La società appellante censura la sentenza di primo grado per aver ingiustamente respinto la dedotta violazione dell’art. 80, comma 5, lett c) e c-bis) del d.lgs. n. 50 del 2016, per l’omessa dichiarazione dell’aggiudicataria circa l’avvio di una istruttoria dell’AGCM, per accertare l’esistenza di violazioni dell’articolo 101 del TFUE.
Con un secondo profilo ribadisce, infine, anche il profilo della falsità e reticenza per l’omessa dichiarazione della pendenza del procedimento dell’AGCM, che rileverebbe in via autonoma ai sensi delle lettere c-bis) e f-bis) dell’art. 80, comma 5, del d.lgs. n. 50 del 2016. In tal senso richiama l’indirizzo della giurisprudenza secondo cui sussiste, in capo ai partecipanti alle procedure d’appalto, l’obbligo di comunicare alla stazione appaltante, nel corso della gara, tutte le vicende, anche sopravvenute, attinenti allo svolgimento della propria attività professionale, al fine di consentire alla stazione appaltante di valutare l’eventuale incidenza di tali precedenti sulla reale affidabilità, morale e professionale, dei concorrenti. Ne consegue che anche l’avvio dell’istruttoria doveva essere comunicata.
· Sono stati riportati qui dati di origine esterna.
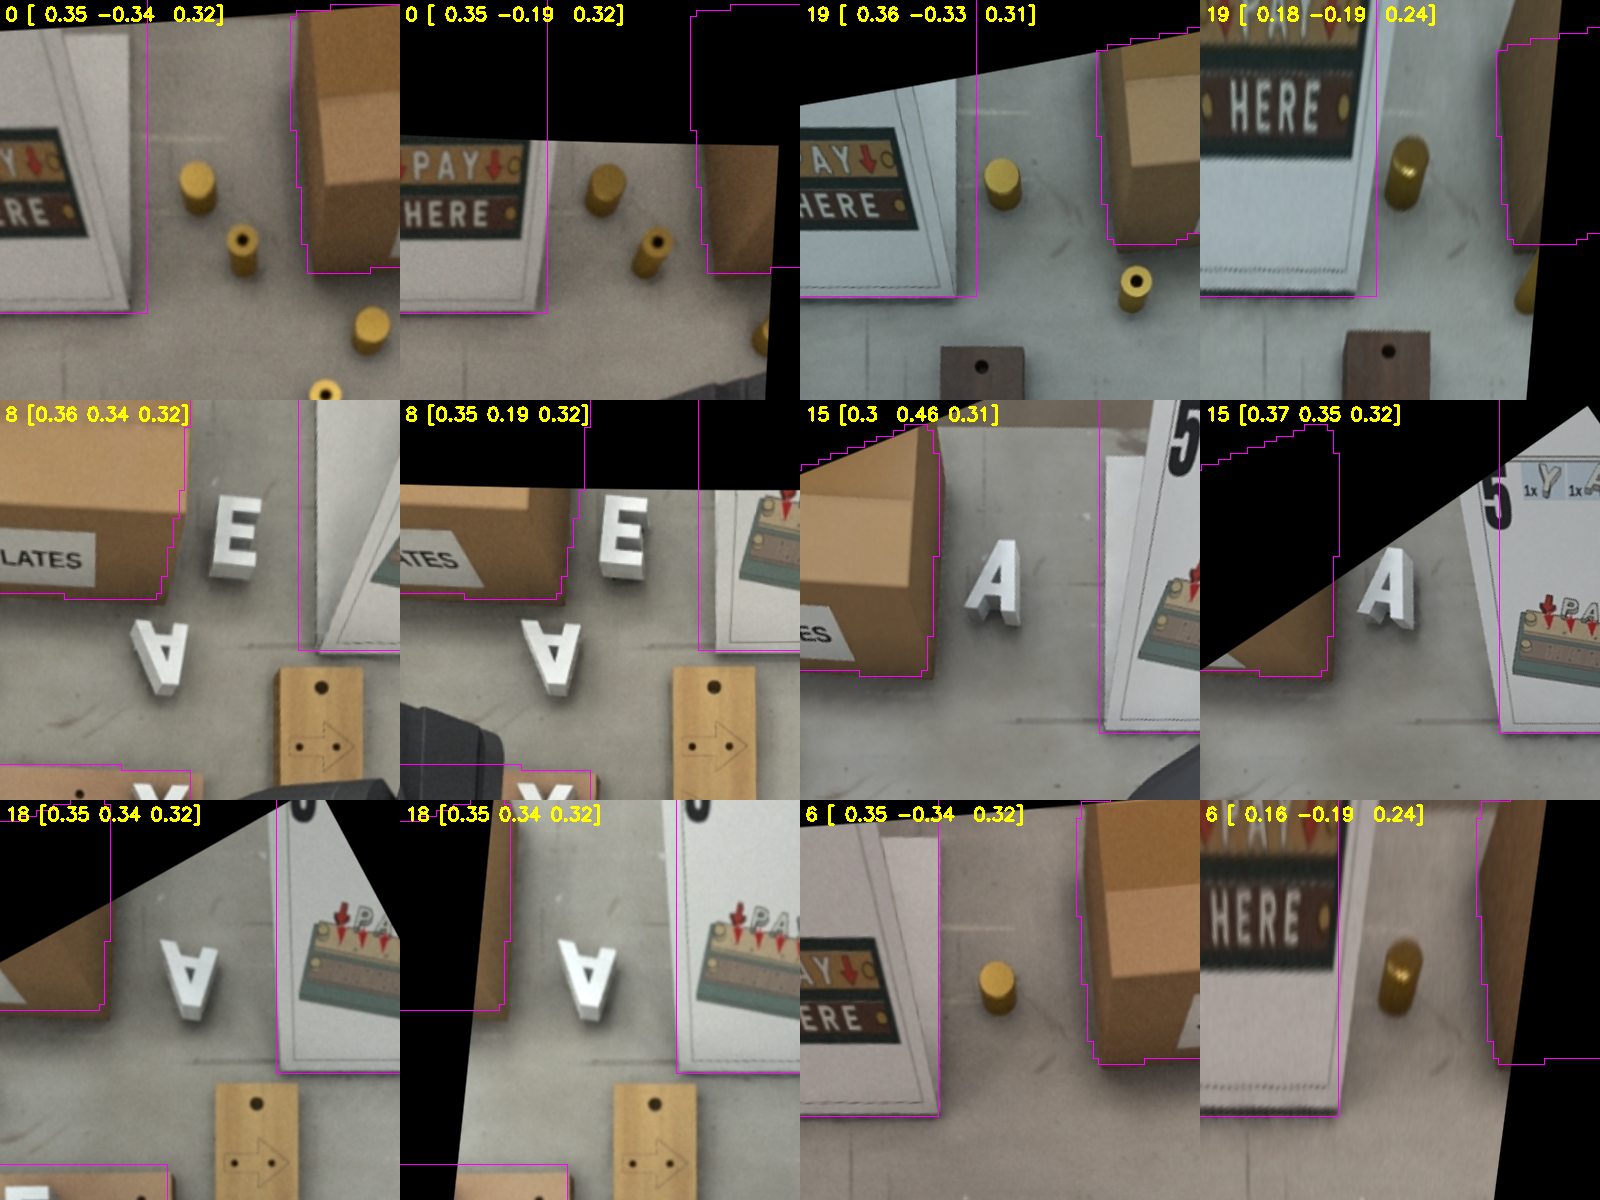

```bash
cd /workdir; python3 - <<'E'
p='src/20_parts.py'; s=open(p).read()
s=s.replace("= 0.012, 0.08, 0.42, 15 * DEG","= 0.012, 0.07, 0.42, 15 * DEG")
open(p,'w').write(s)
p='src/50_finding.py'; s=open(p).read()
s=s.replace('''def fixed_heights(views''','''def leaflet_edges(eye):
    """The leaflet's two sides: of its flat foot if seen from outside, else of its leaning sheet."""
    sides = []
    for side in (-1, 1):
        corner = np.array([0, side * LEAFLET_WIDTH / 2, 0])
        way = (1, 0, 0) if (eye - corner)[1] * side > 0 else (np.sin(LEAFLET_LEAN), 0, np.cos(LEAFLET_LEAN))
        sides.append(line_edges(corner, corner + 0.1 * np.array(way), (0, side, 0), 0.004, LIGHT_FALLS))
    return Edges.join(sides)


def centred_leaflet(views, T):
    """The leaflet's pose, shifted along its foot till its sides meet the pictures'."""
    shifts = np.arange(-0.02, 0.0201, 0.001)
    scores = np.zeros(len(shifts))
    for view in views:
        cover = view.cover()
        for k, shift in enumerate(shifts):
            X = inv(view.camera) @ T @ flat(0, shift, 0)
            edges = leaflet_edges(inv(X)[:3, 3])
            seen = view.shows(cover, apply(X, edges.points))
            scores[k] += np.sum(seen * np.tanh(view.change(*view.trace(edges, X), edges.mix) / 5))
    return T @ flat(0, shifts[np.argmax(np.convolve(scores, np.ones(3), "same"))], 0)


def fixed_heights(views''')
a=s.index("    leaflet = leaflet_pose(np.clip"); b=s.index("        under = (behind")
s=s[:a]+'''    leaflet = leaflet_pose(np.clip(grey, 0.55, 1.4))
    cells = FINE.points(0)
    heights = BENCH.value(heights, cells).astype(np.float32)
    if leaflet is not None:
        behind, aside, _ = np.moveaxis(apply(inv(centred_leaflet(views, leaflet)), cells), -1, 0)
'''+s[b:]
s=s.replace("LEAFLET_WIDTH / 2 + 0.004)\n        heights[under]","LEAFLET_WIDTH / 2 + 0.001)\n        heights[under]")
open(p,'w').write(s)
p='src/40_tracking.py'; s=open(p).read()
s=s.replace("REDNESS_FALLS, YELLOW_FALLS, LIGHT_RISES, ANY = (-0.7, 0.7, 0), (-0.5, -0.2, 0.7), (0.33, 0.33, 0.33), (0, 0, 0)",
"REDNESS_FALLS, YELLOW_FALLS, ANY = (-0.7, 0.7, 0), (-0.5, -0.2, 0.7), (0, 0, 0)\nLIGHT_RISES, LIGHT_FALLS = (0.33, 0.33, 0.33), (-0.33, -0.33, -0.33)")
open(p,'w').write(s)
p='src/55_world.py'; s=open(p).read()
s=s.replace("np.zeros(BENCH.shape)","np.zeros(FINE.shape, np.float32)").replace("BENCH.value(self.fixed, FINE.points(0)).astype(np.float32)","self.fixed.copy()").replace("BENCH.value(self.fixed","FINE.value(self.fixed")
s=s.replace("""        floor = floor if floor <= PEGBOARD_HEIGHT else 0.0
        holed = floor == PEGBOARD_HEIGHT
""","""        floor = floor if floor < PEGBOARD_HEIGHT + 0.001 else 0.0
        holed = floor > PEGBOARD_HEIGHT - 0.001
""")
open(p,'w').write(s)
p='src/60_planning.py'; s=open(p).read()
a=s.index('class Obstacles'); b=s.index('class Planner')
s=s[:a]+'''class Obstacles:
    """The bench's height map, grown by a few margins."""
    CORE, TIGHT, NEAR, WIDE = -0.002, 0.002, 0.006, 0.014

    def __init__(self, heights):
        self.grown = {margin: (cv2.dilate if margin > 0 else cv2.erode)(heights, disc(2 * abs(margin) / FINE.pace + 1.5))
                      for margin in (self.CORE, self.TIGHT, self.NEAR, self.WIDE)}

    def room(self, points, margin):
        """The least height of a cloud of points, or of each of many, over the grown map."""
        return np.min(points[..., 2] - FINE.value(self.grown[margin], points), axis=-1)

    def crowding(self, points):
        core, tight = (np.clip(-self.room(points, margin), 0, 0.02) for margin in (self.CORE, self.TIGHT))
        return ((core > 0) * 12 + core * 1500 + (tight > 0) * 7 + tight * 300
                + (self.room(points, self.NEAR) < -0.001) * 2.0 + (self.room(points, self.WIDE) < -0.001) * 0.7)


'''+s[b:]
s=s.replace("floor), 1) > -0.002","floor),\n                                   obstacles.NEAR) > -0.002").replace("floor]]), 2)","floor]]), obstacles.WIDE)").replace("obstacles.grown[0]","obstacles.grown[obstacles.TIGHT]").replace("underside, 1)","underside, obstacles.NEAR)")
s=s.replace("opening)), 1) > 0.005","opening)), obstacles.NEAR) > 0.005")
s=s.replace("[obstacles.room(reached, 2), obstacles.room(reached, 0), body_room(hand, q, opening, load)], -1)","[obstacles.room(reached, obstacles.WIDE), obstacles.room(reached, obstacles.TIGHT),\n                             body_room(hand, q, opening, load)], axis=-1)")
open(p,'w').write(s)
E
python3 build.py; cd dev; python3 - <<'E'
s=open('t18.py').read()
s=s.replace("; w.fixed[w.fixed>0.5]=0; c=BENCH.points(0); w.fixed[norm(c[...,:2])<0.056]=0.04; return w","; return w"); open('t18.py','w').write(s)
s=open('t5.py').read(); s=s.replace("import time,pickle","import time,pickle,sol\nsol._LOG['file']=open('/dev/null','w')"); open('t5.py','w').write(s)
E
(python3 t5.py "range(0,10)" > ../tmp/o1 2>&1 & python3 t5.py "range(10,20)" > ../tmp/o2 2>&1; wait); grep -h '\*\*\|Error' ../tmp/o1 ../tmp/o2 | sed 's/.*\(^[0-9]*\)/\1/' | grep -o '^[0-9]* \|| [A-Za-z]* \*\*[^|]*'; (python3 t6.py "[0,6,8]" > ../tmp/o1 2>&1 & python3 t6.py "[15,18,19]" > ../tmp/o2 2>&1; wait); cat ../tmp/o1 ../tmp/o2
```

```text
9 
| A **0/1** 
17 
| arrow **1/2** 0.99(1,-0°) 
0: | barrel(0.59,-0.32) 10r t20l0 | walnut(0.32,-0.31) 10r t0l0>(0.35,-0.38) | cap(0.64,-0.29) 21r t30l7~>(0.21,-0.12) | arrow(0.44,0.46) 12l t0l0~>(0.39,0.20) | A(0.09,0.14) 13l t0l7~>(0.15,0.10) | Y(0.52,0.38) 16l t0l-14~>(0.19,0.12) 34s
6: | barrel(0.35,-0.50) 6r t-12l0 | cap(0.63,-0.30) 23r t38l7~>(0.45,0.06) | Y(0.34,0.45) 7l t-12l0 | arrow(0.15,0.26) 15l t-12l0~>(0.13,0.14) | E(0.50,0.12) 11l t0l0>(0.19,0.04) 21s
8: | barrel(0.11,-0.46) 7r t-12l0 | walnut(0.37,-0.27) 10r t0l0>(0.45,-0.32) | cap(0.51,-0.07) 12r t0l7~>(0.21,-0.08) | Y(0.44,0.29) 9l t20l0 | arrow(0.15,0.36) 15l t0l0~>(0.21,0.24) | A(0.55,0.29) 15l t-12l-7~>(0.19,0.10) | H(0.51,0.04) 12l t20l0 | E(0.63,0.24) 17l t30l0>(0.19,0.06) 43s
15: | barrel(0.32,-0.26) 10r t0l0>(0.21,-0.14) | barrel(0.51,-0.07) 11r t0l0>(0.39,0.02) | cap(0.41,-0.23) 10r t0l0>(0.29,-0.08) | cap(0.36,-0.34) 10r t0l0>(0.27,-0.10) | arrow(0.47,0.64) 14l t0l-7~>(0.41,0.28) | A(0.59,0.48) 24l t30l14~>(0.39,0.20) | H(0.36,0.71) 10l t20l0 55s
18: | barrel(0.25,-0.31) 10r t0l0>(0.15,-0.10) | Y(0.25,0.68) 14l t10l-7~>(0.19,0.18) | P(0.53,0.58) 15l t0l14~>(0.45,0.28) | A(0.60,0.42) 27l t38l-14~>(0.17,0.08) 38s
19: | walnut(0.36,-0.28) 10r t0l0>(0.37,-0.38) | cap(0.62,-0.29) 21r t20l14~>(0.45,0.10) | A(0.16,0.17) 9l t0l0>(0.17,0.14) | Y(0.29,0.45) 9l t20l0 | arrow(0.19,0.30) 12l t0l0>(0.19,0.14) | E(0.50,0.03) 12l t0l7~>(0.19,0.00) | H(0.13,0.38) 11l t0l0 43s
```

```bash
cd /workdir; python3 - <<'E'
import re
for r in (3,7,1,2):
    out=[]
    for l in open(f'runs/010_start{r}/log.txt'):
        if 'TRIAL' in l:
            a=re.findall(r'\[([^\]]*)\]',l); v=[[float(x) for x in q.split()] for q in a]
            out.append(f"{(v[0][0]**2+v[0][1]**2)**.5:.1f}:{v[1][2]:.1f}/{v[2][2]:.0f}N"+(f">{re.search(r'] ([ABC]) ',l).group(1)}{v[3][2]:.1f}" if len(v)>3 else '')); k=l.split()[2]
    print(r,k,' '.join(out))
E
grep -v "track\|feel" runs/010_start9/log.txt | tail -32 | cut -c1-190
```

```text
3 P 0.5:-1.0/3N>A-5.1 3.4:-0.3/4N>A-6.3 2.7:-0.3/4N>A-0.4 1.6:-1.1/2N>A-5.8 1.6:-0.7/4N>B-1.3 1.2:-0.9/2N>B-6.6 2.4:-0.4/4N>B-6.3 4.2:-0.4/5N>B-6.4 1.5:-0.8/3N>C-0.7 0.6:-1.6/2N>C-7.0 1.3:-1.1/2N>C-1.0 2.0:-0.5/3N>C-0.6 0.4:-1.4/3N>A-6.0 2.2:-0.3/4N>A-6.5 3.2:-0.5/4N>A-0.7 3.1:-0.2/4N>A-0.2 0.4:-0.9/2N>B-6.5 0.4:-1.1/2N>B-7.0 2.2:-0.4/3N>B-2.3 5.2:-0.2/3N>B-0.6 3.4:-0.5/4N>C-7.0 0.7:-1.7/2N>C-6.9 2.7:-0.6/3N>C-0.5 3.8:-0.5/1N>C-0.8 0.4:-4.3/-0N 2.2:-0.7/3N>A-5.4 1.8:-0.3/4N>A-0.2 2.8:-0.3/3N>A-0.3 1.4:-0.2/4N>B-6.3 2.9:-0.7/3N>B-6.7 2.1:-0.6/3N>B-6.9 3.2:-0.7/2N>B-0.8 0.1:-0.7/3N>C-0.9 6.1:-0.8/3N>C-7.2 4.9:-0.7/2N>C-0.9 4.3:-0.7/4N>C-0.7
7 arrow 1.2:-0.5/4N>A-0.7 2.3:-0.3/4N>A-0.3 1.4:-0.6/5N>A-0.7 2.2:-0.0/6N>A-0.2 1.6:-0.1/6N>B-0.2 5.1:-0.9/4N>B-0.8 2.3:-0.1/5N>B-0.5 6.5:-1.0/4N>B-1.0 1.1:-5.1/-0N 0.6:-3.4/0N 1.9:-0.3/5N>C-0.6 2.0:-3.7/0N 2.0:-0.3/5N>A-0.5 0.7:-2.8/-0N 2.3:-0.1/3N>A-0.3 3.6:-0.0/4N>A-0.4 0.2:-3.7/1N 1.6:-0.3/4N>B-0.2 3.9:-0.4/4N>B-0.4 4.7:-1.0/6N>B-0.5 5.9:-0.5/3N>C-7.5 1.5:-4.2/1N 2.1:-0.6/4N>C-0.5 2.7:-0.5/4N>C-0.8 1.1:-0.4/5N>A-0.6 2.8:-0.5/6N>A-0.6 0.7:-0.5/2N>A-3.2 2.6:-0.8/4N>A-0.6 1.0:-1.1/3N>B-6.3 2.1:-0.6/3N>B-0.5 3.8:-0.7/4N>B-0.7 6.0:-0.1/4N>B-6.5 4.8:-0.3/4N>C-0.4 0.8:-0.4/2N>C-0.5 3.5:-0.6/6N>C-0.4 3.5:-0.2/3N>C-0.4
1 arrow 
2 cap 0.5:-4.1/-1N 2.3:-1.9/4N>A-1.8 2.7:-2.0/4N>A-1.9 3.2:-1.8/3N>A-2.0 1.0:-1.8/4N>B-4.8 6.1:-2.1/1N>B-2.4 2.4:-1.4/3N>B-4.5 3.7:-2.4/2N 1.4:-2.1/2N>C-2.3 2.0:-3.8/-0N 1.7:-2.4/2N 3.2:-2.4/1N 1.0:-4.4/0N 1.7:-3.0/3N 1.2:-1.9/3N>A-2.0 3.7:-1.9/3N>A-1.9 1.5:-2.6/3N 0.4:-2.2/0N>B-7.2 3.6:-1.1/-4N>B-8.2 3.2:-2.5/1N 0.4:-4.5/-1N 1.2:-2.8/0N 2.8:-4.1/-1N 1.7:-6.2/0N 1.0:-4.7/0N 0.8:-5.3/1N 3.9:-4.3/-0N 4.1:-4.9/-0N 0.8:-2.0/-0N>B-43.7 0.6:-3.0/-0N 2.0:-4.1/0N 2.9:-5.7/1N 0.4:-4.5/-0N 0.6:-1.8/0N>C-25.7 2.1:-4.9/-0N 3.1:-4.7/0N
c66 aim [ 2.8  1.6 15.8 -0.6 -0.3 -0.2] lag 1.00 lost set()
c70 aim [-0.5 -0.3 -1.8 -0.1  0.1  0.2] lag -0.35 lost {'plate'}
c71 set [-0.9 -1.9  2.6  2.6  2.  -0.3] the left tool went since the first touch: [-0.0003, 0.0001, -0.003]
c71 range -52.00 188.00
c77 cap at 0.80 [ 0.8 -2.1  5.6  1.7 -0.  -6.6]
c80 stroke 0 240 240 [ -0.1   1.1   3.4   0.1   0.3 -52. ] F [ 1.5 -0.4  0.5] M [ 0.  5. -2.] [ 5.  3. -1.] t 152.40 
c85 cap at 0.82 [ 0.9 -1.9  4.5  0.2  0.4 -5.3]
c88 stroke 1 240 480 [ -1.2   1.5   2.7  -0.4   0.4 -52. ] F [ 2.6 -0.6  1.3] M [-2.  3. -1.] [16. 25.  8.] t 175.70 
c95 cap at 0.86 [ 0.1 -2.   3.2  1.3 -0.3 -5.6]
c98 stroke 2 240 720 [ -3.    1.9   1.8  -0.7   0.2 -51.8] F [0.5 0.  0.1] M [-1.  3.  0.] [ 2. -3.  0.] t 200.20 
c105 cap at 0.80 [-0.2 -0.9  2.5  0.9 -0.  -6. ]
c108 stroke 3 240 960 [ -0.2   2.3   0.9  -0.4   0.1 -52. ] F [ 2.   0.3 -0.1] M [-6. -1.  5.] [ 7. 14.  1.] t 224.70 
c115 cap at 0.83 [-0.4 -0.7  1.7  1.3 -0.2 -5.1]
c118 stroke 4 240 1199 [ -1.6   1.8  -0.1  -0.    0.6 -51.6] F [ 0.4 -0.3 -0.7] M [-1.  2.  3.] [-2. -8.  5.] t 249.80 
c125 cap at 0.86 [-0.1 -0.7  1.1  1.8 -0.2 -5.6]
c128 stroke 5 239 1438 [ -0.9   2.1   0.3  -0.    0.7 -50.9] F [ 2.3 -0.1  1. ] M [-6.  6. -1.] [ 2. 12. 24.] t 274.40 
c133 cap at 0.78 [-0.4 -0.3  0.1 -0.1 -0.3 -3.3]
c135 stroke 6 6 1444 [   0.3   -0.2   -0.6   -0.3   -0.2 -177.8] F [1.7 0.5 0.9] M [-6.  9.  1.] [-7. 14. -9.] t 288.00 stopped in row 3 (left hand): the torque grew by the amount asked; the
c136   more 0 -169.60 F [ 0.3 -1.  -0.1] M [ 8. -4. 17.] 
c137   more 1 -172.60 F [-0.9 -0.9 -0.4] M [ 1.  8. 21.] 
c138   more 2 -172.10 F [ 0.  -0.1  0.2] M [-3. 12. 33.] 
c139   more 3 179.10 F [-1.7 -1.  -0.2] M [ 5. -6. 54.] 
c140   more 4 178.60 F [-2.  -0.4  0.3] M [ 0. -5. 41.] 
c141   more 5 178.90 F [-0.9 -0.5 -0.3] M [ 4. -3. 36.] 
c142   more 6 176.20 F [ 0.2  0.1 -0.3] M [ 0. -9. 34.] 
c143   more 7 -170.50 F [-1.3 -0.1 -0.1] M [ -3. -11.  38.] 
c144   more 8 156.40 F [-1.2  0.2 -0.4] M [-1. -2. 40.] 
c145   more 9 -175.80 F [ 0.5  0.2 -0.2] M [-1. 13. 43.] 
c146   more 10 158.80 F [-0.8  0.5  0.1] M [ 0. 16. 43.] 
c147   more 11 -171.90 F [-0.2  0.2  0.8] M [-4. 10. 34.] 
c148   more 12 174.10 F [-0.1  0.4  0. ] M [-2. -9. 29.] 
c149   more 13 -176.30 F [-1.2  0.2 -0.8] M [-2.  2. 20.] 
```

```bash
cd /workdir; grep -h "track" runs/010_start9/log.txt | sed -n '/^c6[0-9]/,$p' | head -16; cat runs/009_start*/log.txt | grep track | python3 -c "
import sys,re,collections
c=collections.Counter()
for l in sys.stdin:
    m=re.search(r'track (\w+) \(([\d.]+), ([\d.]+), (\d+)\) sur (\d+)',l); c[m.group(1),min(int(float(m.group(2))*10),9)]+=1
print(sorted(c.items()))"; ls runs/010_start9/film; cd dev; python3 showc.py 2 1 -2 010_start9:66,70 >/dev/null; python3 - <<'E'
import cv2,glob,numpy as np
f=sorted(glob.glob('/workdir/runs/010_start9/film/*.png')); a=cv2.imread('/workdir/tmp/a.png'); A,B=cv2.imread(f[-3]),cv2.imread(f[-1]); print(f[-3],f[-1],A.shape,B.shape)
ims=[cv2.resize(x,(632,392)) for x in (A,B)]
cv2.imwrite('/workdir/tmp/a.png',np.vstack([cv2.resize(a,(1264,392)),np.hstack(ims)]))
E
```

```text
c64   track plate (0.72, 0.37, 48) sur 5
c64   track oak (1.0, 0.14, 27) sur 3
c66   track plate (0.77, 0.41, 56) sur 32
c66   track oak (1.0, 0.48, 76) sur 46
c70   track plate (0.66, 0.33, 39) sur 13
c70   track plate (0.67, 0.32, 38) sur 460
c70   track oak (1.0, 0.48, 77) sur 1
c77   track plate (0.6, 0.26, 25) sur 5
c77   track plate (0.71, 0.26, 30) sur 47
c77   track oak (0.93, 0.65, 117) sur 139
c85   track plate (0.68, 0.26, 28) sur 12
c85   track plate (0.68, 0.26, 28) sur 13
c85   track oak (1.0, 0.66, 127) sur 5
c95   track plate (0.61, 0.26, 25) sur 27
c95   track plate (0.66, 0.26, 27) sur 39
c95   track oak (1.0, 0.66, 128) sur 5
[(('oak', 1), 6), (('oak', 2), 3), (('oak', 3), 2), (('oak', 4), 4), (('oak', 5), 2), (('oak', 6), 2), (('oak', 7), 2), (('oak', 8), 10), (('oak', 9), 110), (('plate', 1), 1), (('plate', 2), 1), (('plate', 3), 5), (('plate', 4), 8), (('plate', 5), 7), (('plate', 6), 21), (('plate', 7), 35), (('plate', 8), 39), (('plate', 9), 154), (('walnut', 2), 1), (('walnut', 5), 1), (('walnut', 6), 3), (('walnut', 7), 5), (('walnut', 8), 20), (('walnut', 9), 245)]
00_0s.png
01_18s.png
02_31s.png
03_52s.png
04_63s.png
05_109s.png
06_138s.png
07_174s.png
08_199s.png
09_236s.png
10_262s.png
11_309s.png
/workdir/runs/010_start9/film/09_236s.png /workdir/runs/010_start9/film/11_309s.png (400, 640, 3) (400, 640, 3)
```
Consiglio di Stato, Sez. V, 18/01/2024, n. 605 respinge l’appello:
7.1. Le censure sono infondate.
7.2. Con essi sono poste essenzialmente due questioni: se – per i partecipanti alla procedura di gara – sussista l’obbligo di dichiarare o comunicare alla stazione appaltante tutti quei fatti, anche verificatisi nel corso della procedura di gara, che potrebbero assumere rilevanza ai fini della valutazione di affidabilità dell’operatore economico e della sua eventuale esclusione dalla gara; se nell’ambito di tali obblighi rientri anche quello di comunicare l’avvio di un procedimento per illeciti antitrust, da parte dell’Autorità garante della concorrenza, anche se il procedimento non sia stato definito con un provvedimento sanzionatorio nei confronti dell’impresa partecipante alla procedura di gara.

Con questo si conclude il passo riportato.